Taking the above into account, the Roe reaction stands for a rather different precept than the one advanced by NRO: that given the hyper-politicized background against which the Court exists, good constitutional decisionmaking involves limiting doctrine on the basis of politics. That’s the opposite of the lesson the tea party expects the Court to take, but it’s one the Court follows to this day. It is, for example, the only reason we don’t yet have clear case law on gay marriage. Gay rights are a tough political case to make, but pretty easy on the doctrine.

Conservative voters regularly insist that the Court “follow the law”… and reach conservative outcomes on that basis. But as a construct tied up with notions of equity, and a deep countermajoritarian respect for the socially disadvantaged, the law is actually a fairly liberal beast.

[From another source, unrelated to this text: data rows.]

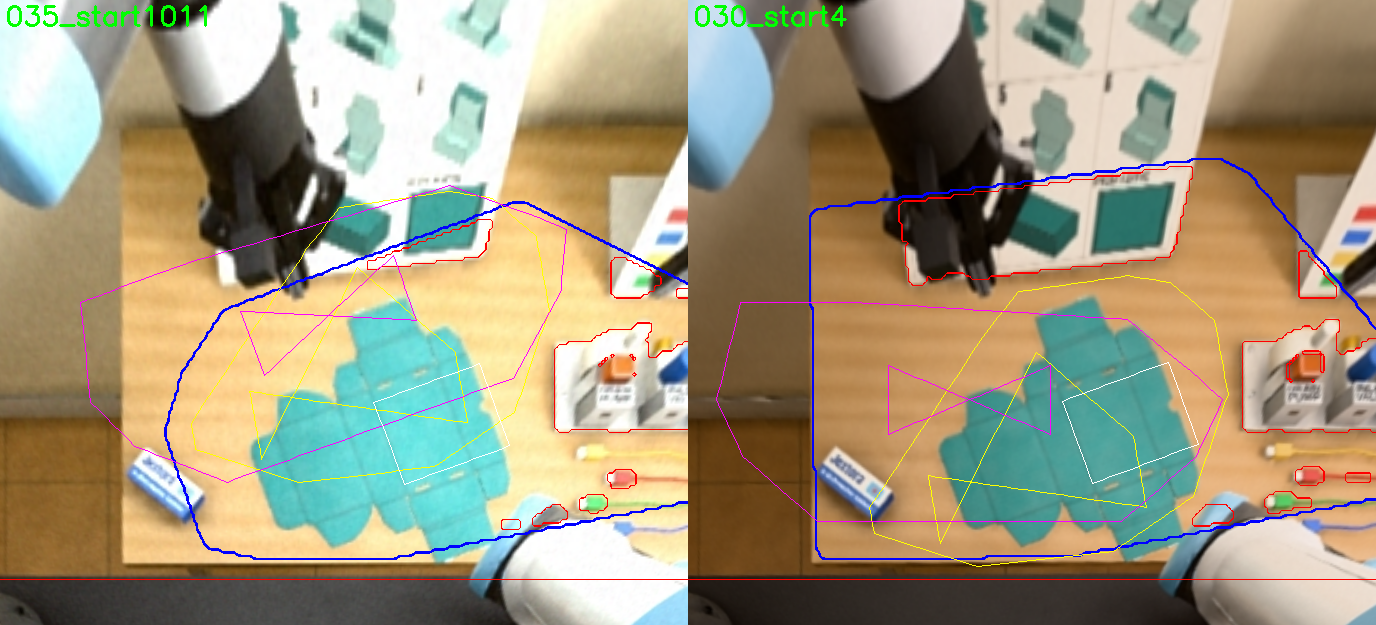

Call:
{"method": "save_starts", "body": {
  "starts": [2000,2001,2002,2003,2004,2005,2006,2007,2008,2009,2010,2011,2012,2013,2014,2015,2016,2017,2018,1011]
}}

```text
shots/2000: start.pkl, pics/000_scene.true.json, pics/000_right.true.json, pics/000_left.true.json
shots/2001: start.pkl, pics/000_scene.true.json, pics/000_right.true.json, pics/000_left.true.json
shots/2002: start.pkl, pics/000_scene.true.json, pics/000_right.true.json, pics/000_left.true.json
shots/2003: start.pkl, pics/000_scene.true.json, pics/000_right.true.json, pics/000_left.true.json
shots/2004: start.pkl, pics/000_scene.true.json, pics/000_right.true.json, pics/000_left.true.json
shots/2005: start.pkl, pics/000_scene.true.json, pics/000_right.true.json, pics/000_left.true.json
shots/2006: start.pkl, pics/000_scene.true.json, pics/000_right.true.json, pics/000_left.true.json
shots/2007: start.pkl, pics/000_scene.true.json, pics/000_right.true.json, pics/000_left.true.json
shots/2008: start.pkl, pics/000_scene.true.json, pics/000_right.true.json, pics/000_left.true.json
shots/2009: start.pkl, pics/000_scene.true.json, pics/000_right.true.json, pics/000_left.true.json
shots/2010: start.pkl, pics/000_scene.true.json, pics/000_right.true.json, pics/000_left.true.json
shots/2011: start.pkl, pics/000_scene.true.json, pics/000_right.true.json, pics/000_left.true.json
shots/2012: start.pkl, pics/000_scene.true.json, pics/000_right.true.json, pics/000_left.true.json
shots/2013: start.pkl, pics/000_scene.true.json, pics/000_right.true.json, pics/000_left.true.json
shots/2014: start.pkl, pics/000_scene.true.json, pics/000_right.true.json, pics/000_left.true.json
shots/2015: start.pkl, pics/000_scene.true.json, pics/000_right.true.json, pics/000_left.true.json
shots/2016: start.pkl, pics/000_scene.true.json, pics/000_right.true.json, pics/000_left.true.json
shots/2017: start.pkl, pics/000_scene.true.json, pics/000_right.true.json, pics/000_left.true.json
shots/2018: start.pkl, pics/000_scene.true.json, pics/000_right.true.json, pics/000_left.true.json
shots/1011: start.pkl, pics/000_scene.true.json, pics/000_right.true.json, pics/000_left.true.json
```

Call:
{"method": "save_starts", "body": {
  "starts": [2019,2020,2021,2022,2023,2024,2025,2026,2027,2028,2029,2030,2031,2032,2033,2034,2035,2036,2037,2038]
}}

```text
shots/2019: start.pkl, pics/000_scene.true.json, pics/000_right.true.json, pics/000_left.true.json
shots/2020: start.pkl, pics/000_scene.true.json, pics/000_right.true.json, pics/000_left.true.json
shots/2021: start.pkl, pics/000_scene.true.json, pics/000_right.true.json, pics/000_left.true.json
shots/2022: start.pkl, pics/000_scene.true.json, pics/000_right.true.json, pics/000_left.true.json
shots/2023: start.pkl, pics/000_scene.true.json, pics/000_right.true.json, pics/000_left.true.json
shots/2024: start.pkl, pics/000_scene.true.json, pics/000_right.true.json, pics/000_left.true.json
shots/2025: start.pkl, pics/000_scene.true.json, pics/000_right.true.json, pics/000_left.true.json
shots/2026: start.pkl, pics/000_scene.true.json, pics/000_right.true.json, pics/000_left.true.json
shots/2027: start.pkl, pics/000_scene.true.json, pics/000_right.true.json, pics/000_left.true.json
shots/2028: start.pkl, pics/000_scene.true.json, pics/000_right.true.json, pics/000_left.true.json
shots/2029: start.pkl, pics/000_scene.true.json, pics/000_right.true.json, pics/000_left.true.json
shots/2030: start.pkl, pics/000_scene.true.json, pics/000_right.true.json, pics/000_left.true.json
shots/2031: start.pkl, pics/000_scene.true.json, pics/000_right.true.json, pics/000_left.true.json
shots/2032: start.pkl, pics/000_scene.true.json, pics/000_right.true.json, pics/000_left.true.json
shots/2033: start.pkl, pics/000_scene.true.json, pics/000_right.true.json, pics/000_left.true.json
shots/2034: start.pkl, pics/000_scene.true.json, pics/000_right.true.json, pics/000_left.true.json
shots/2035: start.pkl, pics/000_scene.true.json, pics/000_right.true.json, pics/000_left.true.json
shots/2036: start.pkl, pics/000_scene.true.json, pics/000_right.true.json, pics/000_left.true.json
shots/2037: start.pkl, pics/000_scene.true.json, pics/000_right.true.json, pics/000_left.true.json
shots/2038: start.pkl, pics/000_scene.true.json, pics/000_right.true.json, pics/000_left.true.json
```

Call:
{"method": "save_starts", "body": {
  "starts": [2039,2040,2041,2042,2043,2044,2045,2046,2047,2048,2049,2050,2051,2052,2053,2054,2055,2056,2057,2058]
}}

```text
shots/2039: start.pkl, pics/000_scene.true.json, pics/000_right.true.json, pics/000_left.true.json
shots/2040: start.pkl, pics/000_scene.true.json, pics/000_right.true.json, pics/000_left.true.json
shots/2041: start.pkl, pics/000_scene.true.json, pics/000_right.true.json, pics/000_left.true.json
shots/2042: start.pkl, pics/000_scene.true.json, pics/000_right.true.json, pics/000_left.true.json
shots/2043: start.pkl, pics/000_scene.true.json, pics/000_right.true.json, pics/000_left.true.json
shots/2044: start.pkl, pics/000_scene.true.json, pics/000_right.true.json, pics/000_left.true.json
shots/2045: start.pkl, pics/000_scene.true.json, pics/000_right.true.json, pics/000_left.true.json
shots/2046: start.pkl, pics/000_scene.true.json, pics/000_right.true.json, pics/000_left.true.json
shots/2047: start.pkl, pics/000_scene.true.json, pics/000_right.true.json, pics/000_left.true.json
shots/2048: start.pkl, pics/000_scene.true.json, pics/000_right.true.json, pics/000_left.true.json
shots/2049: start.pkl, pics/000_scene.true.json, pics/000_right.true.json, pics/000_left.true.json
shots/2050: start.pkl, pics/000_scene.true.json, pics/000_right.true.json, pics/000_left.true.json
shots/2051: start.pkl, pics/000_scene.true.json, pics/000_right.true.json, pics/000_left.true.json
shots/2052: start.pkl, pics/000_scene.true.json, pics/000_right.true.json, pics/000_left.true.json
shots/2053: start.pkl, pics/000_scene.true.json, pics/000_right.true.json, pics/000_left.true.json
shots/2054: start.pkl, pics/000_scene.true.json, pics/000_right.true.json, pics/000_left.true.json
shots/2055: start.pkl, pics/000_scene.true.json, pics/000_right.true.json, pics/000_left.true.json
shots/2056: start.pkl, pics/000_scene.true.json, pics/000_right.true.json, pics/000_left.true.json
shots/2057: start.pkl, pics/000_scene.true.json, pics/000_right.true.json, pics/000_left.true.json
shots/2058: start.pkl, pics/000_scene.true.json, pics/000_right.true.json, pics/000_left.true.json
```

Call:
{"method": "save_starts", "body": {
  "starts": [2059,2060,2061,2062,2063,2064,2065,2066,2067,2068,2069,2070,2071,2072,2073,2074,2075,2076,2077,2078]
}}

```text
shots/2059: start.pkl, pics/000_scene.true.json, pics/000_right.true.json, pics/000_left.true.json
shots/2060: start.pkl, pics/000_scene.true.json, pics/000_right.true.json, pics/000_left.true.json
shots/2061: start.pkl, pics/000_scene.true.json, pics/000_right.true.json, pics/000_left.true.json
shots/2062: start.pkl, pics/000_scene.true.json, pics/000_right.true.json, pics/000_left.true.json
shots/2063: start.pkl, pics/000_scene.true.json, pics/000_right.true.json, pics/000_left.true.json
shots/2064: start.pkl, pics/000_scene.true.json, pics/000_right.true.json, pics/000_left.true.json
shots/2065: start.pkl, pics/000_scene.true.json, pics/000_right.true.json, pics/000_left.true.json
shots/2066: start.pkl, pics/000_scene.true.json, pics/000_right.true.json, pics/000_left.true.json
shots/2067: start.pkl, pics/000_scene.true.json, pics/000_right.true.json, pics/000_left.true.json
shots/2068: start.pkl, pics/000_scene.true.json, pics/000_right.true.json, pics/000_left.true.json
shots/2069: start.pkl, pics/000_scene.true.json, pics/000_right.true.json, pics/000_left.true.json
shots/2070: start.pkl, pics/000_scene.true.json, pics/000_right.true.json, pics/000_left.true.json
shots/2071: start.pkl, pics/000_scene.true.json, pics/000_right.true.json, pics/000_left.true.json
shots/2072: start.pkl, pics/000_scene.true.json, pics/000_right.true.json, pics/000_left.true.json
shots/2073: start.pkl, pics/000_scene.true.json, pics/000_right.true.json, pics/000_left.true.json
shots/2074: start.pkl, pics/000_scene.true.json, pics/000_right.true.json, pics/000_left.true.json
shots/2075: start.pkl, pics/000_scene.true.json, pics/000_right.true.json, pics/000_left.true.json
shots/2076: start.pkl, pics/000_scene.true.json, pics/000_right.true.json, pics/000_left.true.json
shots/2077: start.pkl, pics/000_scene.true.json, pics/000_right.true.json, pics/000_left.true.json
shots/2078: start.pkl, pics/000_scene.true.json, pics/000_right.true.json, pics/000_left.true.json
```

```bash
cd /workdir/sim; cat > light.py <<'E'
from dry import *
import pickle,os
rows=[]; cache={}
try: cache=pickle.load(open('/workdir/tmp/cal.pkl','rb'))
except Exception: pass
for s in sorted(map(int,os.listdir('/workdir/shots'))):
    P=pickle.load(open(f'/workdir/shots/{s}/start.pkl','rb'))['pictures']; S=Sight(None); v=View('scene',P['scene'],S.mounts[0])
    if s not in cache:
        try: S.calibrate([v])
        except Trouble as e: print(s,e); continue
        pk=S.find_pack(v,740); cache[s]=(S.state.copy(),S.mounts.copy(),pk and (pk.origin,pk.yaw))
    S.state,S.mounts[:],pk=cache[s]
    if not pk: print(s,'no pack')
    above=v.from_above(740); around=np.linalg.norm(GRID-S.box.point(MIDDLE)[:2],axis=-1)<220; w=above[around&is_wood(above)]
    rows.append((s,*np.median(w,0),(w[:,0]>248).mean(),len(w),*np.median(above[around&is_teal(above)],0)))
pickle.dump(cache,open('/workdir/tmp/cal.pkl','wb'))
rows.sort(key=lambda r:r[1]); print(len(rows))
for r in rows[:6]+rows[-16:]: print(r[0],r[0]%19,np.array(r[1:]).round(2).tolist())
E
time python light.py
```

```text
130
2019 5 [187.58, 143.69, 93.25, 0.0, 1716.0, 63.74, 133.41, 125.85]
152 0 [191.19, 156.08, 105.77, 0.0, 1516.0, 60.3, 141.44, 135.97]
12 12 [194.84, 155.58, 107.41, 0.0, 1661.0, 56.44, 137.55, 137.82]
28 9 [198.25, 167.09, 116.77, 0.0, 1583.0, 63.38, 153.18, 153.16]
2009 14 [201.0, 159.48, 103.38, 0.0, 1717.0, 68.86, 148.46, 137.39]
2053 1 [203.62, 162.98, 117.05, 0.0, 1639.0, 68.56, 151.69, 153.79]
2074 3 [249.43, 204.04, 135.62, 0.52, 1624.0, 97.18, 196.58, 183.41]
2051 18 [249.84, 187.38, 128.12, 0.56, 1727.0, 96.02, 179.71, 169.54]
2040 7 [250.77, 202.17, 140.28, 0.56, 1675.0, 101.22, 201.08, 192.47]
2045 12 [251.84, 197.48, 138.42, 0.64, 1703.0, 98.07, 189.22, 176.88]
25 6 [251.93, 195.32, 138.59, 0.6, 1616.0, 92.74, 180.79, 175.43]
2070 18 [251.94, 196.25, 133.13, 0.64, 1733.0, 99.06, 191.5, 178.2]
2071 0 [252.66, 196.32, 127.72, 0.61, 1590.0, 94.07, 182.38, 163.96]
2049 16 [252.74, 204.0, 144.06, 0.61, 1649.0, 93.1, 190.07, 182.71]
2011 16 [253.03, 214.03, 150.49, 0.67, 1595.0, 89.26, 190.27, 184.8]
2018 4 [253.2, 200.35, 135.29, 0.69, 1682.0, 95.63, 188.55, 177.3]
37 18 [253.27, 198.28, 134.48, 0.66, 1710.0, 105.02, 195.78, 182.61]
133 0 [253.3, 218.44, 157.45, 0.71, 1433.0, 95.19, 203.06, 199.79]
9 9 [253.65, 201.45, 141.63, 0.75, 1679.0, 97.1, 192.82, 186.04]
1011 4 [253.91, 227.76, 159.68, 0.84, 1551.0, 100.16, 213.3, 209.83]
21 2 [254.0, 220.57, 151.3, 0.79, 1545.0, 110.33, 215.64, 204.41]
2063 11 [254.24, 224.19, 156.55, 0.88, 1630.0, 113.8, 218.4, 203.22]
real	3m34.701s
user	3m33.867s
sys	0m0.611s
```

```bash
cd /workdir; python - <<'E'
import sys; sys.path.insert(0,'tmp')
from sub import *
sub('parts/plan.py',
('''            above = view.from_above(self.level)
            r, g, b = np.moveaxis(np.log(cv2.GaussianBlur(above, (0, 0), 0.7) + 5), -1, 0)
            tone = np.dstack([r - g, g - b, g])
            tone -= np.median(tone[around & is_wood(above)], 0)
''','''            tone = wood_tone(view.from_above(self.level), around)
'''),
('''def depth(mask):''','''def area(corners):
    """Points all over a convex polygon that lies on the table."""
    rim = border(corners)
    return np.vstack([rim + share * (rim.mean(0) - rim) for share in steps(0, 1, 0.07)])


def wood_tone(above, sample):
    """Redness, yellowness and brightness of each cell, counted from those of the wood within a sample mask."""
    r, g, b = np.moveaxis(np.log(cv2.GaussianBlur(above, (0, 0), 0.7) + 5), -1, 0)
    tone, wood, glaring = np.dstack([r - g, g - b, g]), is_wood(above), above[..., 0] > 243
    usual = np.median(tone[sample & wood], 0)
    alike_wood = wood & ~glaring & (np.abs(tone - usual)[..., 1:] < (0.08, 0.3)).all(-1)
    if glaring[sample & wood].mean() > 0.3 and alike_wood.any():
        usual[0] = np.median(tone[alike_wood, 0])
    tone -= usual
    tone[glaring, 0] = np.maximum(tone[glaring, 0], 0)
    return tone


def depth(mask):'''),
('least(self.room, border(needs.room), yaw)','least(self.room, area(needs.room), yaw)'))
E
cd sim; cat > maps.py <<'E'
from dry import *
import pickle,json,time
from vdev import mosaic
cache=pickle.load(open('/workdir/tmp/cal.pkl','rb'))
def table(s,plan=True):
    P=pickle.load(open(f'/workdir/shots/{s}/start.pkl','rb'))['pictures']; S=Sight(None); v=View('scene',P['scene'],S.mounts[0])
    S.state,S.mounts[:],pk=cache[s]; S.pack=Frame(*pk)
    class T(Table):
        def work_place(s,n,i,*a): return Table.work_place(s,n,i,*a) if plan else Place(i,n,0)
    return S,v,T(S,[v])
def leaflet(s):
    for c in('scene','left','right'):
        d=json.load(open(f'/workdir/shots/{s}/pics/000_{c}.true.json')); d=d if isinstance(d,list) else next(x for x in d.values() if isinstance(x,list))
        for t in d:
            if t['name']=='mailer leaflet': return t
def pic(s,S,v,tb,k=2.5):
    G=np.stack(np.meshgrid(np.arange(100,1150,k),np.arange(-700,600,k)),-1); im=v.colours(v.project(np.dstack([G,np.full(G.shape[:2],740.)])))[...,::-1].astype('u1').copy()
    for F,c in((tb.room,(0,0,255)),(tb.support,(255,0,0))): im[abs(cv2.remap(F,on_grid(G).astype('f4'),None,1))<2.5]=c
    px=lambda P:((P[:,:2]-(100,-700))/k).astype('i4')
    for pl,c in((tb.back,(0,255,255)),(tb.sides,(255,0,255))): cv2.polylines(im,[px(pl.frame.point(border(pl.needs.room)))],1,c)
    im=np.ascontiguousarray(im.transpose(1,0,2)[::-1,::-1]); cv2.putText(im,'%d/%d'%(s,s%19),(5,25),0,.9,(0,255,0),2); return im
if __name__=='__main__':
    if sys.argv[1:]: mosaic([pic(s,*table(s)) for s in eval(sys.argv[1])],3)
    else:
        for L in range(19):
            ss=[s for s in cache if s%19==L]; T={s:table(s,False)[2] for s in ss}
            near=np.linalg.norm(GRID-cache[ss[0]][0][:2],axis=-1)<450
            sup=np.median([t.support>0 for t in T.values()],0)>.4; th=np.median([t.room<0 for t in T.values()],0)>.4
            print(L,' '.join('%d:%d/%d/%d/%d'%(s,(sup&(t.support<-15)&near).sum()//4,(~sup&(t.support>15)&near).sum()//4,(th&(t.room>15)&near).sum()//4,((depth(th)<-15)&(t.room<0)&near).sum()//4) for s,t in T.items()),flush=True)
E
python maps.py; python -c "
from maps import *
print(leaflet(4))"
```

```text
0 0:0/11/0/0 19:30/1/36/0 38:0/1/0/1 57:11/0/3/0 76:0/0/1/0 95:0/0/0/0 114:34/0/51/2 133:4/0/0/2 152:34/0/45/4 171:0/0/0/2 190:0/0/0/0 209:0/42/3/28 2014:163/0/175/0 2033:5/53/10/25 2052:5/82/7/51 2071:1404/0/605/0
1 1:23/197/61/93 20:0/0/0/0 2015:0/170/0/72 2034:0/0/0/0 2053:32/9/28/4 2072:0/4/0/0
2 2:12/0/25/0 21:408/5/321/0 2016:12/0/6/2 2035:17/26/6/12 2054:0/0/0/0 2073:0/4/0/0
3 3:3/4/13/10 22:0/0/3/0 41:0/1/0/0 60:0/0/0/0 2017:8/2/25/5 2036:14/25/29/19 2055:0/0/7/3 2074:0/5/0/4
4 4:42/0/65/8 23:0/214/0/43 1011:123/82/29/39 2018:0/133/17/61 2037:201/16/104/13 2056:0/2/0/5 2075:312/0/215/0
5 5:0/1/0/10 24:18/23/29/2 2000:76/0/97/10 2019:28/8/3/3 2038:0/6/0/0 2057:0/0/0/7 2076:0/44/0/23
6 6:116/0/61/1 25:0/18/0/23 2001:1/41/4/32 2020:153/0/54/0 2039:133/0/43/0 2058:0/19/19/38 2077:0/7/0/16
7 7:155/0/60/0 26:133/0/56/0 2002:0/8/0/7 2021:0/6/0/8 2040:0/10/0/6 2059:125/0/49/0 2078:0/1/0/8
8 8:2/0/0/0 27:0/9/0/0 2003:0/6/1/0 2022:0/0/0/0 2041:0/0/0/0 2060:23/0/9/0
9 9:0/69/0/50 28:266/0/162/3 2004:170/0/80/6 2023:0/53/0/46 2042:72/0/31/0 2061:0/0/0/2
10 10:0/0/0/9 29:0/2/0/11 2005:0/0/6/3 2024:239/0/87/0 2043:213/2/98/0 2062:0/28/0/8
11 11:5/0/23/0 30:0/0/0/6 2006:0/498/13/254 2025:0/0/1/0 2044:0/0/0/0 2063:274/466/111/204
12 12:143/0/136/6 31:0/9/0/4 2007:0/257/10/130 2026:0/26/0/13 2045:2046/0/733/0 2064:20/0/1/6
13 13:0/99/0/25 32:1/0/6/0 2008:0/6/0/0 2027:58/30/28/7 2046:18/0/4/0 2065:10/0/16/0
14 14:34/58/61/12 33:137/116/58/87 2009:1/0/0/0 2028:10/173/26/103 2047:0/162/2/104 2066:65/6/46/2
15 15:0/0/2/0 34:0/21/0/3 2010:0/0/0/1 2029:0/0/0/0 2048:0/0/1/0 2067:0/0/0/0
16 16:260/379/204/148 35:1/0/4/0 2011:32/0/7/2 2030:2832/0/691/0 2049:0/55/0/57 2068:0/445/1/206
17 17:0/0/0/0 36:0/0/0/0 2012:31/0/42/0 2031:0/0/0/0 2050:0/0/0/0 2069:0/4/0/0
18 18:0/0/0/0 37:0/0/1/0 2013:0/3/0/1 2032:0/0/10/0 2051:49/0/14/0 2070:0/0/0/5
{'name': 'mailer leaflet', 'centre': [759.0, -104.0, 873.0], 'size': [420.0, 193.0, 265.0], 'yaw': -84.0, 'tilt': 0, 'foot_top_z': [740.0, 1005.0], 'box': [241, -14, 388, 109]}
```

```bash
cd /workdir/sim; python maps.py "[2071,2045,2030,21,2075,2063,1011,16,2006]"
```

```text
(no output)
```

I would ask that conservatives choose between their competing demands — the law, or politics? — but I think their resolution of the matter is pretty clear.



  1. Could the better alternative bases (I’m assuming you mean the ones in Blackmun’s Casey dissent) really have been articulated at the time Roe was decided and gotten a majority? I did not know or suspect that.

  2. “…the tea party “


    1. You would be right if this were NY-26, where Davis actually ran on the Tea Party line!

  3. Ah, that’s an interesting point. I do mean equal protection, which Blackmun’s partial concurrence does reference, but yeah, that doctrine may not have been teed up the first time Roe came down. Equal protection didn’t solidly apply to women until the early ’70s, if I remember right, which doesn’t leave much time for Roe. I’m guessing Blackmun could’ve gotten there mentally if he wanted to, but then that wouldn’t have been a very strong doctrinal basis. Good point.

    1. Yeah, early to mid 70s. I know intermediate scrutiny was in 75 or 76, but I think a few cases found equal protection violations before that just on rational basis. Kind of like when the NAACP won equal protection cases for not being equal back when separate-but-equal was the rule, I guess.

      Actually, though, I was thinking more of the “drafting women’s bodies”/liberty element of Blackmun’s double-partial in Casey when I wrote that reply, not the equal protection element. The drafting women’s bodies argument has always resonated more with me.